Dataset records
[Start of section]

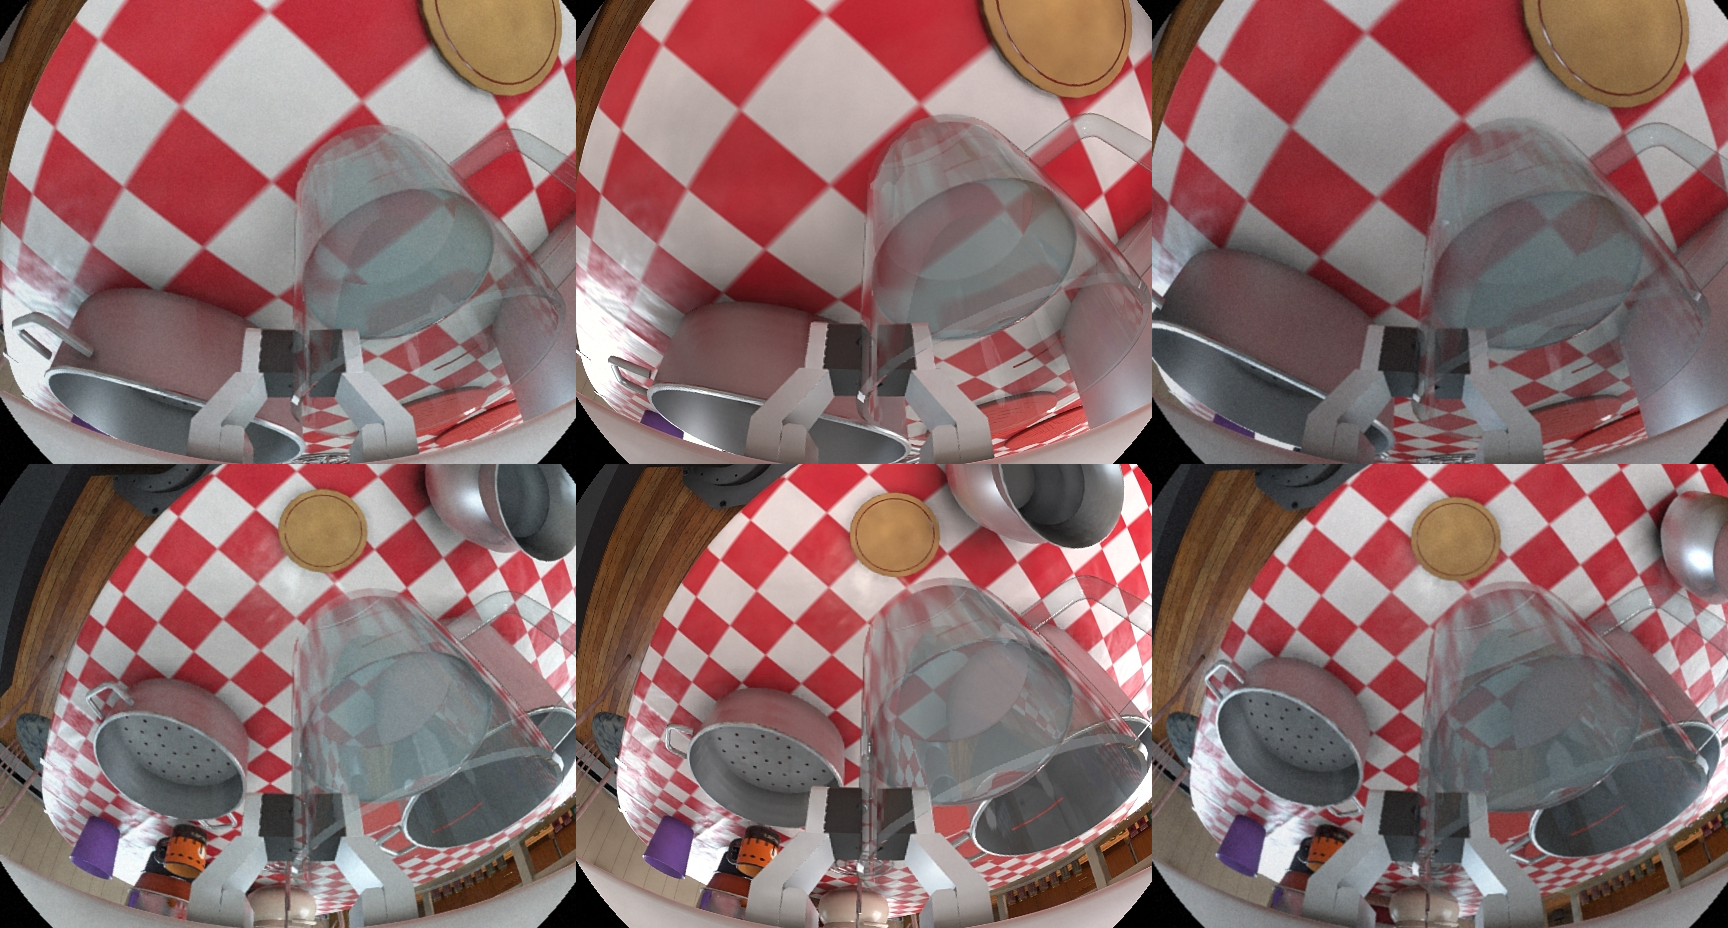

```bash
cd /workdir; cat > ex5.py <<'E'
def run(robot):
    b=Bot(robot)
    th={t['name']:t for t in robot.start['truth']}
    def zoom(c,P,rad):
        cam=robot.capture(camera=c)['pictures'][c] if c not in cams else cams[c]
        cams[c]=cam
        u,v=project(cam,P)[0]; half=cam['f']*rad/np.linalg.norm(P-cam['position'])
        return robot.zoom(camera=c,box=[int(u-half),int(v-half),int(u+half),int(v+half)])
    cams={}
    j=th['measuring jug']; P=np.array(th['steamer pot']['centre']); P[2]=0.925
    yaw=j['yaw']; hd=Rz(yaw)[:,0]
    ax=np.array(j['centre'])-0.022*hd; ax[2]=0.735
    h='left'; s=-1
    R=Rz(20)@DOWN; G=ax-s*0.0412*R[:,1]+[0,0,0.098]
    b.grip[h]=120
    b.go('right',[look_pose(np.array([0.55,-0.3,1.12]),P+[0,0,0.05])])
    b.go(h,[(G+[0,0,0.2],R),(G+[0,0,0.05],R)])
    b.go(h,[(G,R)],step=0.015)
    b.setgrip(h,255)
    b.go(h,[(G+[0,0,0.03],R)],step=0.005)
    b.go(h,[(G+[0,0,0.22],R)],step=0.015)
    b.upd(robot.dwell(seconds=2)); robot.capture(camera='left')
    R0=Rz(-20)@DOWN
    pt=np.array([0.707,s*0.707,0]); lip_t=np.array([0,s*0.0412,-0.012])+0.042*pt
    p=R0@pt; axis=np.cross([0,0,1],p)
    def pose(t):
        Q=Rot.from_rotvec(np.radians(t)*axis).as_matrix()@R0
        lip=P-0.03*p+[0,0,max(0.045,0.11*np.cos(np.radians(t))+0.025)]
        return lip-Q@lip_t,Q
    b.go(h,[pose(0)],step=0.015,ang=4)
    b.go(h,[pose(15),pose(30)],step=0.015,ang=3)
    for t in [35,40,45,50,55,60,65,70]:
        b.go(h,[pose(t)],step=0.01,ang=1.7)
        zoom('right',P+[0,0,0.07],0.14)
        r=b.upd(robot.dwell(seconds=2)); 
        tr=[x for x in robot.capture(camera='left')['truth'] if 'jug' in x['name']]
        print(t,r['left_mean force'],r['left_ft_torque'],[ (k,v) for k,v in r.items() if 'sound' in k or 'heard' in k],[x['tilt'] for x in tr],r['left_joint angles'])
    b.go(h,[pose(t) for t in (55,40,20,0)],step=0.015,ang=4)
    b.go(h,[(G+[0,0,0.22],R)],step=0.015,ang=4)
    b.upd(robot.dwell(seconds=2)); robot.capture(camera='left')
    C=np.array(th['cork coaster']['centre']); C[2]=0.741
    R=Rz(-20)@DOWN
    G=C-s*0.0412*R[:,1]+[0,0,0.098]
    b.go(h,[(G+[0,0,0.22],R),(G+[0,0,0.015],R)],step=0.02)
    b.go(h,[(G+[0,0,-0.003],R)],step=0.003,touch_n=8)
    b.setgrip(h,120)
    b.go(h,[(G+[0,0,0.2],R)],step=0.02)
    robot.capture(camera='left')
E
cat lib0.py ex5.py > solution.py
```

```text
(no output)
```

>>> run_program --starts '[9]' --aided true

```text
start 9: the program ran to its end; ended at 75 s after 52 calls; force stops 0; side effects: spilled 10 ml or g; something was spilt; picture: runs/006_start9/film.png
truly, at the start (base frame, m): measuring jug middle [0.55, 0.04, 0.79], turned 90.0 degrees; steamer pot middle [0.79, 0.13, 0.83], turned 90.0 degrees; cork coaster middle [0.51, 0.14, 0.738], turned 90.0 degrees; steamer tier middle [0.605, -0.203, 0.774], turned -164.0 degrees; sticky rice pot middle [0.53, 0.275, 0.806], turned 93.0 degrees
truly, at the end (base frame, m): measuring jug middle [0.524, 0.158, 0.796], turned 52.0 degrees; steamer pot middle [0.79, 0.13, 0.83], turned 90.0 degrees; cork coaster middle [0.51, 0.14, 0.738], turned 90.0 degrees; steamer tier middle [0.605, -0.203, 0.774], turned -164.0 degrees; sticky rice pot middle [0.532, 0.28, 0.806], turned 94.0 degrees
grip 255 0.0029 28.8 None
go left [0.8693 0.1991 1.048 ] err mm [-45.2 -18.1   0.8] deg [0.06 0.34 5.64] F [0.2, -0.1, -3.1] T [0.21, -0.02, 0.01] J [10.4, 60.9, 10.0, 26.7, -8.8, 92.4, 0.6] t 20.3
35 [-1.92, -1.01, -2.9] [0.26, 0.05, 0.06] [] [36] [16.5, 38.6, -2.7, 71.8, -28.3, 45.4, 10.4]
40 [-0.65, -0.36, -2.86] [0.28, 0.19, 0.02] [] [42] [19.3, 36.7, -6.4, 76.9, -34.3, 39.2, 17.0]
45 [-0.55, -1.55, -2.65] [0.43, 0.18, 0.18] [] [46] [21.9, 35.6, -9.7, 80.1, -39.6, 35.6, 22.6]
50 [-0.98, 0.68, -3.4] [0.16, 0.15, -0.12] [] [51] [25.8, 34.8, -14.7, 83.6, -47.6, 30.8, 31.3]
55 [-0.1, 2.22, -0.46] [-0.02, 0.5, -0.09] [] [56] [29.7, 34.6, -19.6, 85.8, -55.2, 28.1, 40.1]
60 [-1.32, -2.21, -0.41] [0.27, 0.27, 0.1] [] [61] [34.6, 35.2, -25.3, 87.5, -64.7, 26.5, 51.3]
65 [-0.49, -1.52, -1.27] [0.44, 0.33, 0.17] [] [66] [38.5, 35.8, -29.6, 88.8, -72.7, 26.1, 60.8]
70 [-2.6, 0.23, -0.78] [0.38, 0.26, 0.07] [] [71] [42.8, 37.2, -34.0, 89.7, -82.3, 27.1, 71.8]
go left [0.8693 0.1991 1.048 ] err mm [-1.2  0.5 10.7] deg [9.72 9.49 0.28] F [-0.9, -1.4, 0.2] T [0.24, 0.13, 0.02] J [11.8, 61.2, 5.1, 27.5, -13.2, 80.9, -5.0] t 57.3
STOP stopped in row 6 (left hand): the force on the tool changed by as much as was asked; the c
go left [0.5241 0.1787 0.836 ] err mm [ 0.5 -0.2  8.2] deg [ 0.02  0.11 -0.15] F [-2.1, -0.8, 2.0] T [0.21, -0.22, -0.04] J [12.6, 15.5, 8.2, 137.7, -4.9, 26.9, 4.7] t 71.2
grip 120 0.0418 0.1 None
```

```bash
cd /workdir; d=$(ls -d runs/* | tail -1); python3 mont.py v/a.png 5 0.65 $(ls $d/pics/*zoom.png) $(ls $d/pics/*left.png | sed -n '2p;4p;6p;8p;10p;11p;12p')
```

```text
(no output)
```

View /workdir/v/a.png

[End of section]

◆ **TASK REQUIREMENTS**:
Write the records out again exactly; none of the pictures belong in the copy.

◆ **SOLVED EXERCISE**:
```bash
cd /workdir; cat > ex5.py <<'E'
def run(robot):
    b=Bot(robot)
    th={t['name']:t for t in robot.start['truth']}
    def zoom(c,P,rad):
        cam=robot.capture(camera=c)['pictures'][c] if c not in cams else cams[c]
        cams[c]=cam
        u,v=project(cam,P)[0]; half=cam['f']*rad/np.linalg.norm(P-cam['position'])
        return robot.zoom(camera=c,box=[int(u-half),int(v-half),int(u+half),int(v+half)])
    cams={}
    j=th['measuring jug']; P=np.array(th['steamer pot']['centre']); P[2]=0.925
    yaw=j['yaw']; hd=Rz(yaw)[:,0]
    ax=np.array(j['centre'])-0.022*hd; ax[2]=0.735
    h='left'; s=-1
    R=Rz(20)@DOWN; G=ax-s*0.0412*R[:,1]+[0,0,0.098]
    b.grip[h]=120
    b.go('right',[look_pose(np.array([0.55,-0.3,1.12]),P+[0,0,0.05])])
    b.go(h,[(G+[0,0,0.2],R),(G+[0,0,0.05],R)])
    b.go(h,[(G,R)],step=0.015)
    b.setgrip(h,255)
    b.go(h,[(G+[0,0,0.03],R)],step=0.005)
    b.go(h,[(G+[0,0,0.22],R)],step=0.015)
    b.upd(robot.dwell(seconds=2)); robot.capture(camera='left')
    R0=Rz(-20)@DOWN
    pt=np.array([0.707,s*0.707,0]); lip_t=np.array([0,s*0.0412,-0.012])+0.042*pt
    p=R0@pt; axis=np.cross([0,0,1],p)
    def pose(t):
        Q=Rot.from_rotvec(np.radians(t)*axis).as_matrix()@R0
        lip=P-0.03*p+[0,0,max(0.045,0.11*np.cos(np.radians(t))+0.025)]
        return lip-Q@lip_t,Q
    b.go(h,[pose(0)],step=0.015,ang=4)
    b.go(h,[pose(15),pose(30)],step=0.015,ang=3)
    for t in [35,40,45,50,55,60,65,70]:
        b.go(h,[pose(t)],step=0.01,ang=1.7)
        zoom('right',P+[0,0,0.07],0.14)
        r=b.upd(robot.dwell(seconds=2)); 
        tr=[x for x in robot.capture(camera='left')['truth'] if 'jug' in x['name']]
        print(t,r['left_mean force'],r['left_ft_torque'],[ (k,v) for k,v in r.items() if 'sound' in k or 'heard' in k],[x['tilt'] for x in tr],r['left_joint angles'])
    b.go(h,[pose(t) for t in (55,40,20,0)],step=0.015,ang=4)
    b.go(h,[(G+[0,0,0.22],R)],step=0.015,ang=4)
    b.upd(robot.dwell(seconds=2)); robot.capture(camera='left')
    C=np.array(th['cork coaster']['centre']); C[2]=0.741
    R=Rz(-20)@DOWN
    G=C-s*0.0412*R[:,1]+[0,0,0.098]
    b.go(h,[(G+[0,0,0.22],R),(G+[0,0,0.015],R)],step=0.02)
    b.go(h,[(G+[0,0,-0.003],R)],step=0.003,touch_n=8)
    b.setgrip(h,120)
    b.go(h,[(G+[0,0,0.2],R)],step=0.02)
    robot.capture(camera='left')
E
cat lib0.py ex5.py > solution.py
```

```text
(no output)
```

>>> run_program --starts '[9]' --aided true

```text
start 9: the program ran to its end; ended at 75 s after 52 calls; force stops 0; side effects: spilled 10 ml or g; something was spilt; picture: runs/006_start9/film.png
truly, at the start (base frame, m): measuring jug middle [0.55, 0.04, 0.79], turned 90.0 degrees; steamer pot middle [0.79, 0.13, 0.83], turned 90.0 degrees; cork coaster middle [0.51, 0.14, 0.738], turned 90.0 degrees; steamer tier middle [0.605, -0.203, 0.774], turned -164.0 degrees; sticky rice pot middle [0.53, 0.275, 0.806], turned 93.0 degrees
truly, at the end (base frame, m): measuring jug middle [0.524, 0.158, 0.796], turned 52.0 degrees; steamer pot middle [0.79, 0.13, 0.83], turned 90.0 degrees; cork coaster middle [0.51, 0.14, 0.738], turned 90.0 degrees; steamer tier middle [0.605, -0.203, 0.774], turned -164.0 degrees; sticky rice pot middle [0.532, 0.28, 0.806], turned 94.0 degrees
grip 255 0.0029 28.8 None
go left [0.8693 0.1991 1.048 ] err mm [-45.2 -18.1   0.8] deg [0.06 0.34 5.64] F [0.2, -0.1, -3.1] T [0.21, -0.02, 0.01] J [10.4, 60.9, 10.0, 26.7, -8.8, 92.4, 0.6] t 20.3
35 [-1.92, -1.01, -2.9] [0.26, 0.05, 0.06] [] [36] [16.5, 38.6, -2.7, 71.8, -28.3, 45.4, 10.4]
40 [-0.65, -0.36, -2.86] [0.28, 0.19, 0.02] [] [42] [19.3, 36.7, -6.4, 76.9, -34.3, 39.2, 17.0]
45 [-0.55, -1.55, -2.65] [0.43, 0.18, 0.18] [] [46] [21.9, 35.6, -9.7, 80.1, -39.6, 35.6, 22.6]
50 [-0.98, 0.68, -3.4] [0.16, 0.15, -0.12] [] [51] [25.8, 34.8, -14.7, 83.6, -47.6, 30.8, 31.3]
55 [-0.1, 2.22, -0.46] [-0.02, 0.5, -0.09] [] [56] [29.7, 34.6, -19.6, 85.8, -55.2, 28.1, 40.1]
60 [-1.32, -2.21, -0.41] [0.27, 0.27, 0.1] [] [61] [34.6, 35.2, -25.3, 87.5, -64.7, 26.5, 51.3]
65 [-0.49, -1.52, -1.27] [0.44, 0.33, 0.17] [] [66] [38.5, 35.8, -29.6, 88.8, -72.7, 26.1, 60.8]
70 [-2.6, 0.23, -0.78] [0.38, 0.26, 0.07] [] [71] [42.8, 37.2, -34.0, 89.7, -82.3, 27.1, 71.8]
go left [0.8693 0.1991 1.048 ] err mm [-1.2  0.5 10.7] deg [9.72 9.49 0.28] F [-0.9, -1.4, 0.2] T [0.24, 0.13, 0.02] J [11.8, 61.2, 5.1, 27.5, -13.2, 80.9, -5.0] t 57.3
STOP stopped in row 6 (left hand): the force on the tool changed by as much as was asked; the c
go left [0.5241 0.1787 0.836 ] err mm [ 0.5 -0.2  8.2] deg [ 0.02  0.11 -0.15] F [-2.1, -0.8, 2.0] T [0.21, -0.22, -0.04] J [12.6, 15.5, 8.2, 137.7, -4.9, 26.9, 4.7] t 71.2
grip 120 0.0418 0.1 None
```

```bash
cd /workdir; d=$(ls -d runs/* | tail -1); python3 mont.py v/a.png 5 0.65 $(ls $d/pics/*zoom.png) $(ls $d/pics/*left.png | sed -n '2p;4p;6p;8p;10p;11p;12p')
```

```text
(no output)
```

View /workdir/v/a.png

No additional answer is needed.